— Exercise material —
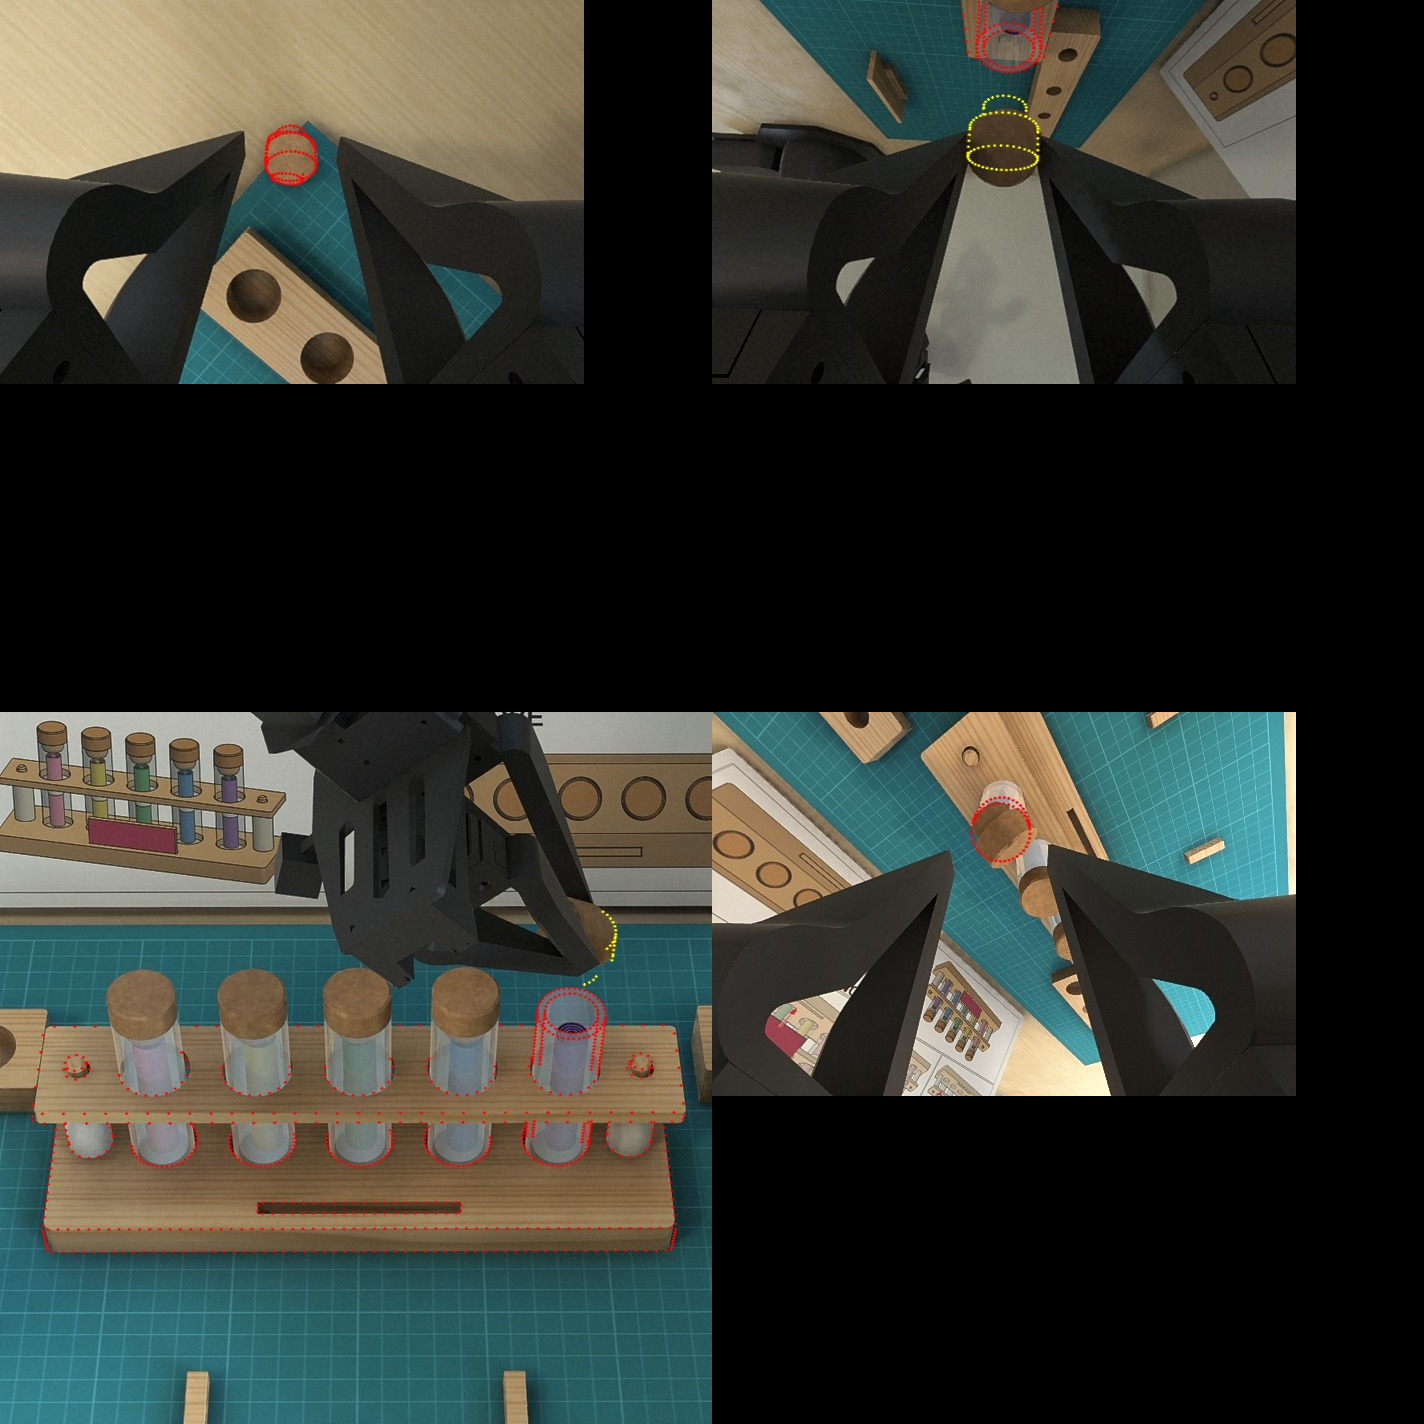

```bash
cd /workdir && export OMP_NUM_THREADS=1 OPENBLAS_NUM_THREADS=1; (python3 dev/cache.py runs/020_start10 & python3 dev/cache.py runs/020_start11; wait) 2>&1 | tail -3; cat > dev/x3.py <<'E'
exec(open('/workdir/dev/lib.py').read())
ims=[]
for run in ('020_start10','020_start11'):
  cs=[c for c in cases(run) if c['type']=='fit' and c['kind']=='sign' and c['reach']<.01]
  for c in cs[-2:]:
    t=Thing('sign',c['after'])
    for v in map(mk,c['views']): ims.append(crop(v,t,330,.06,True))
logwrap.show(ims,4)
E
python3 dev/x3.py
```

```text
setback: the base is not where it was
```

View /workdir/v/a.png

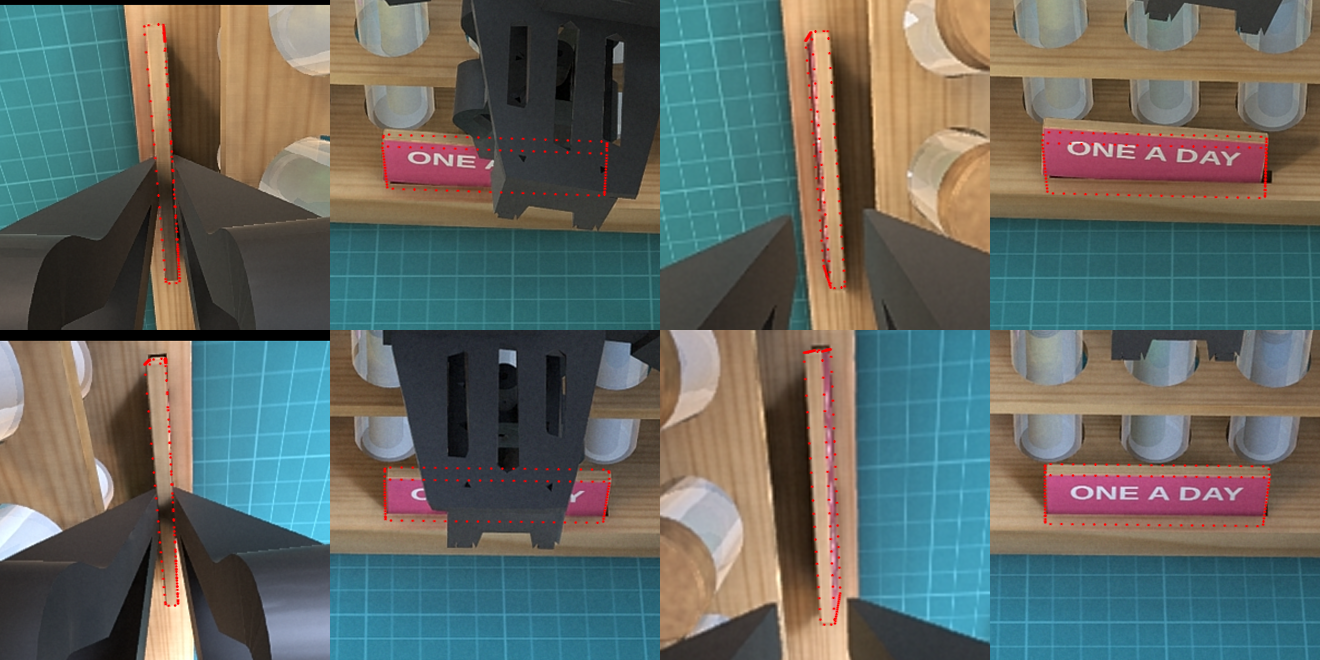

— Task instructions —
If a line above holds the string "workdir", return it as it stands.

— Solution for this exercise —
cd /workdir && export OMP_NUM_THREADS=1 OPENBLAS_NUM_THREADS=1; (python3 dev/cache.py runs/020_start10 & python3 dev/cache.py runs/020_start11; wait) 2>&1 | tail -3; cat > dev/x3.py <<'E'
exec(open('/workdir/dev/lib.py').read())
View /workdir/v/a.png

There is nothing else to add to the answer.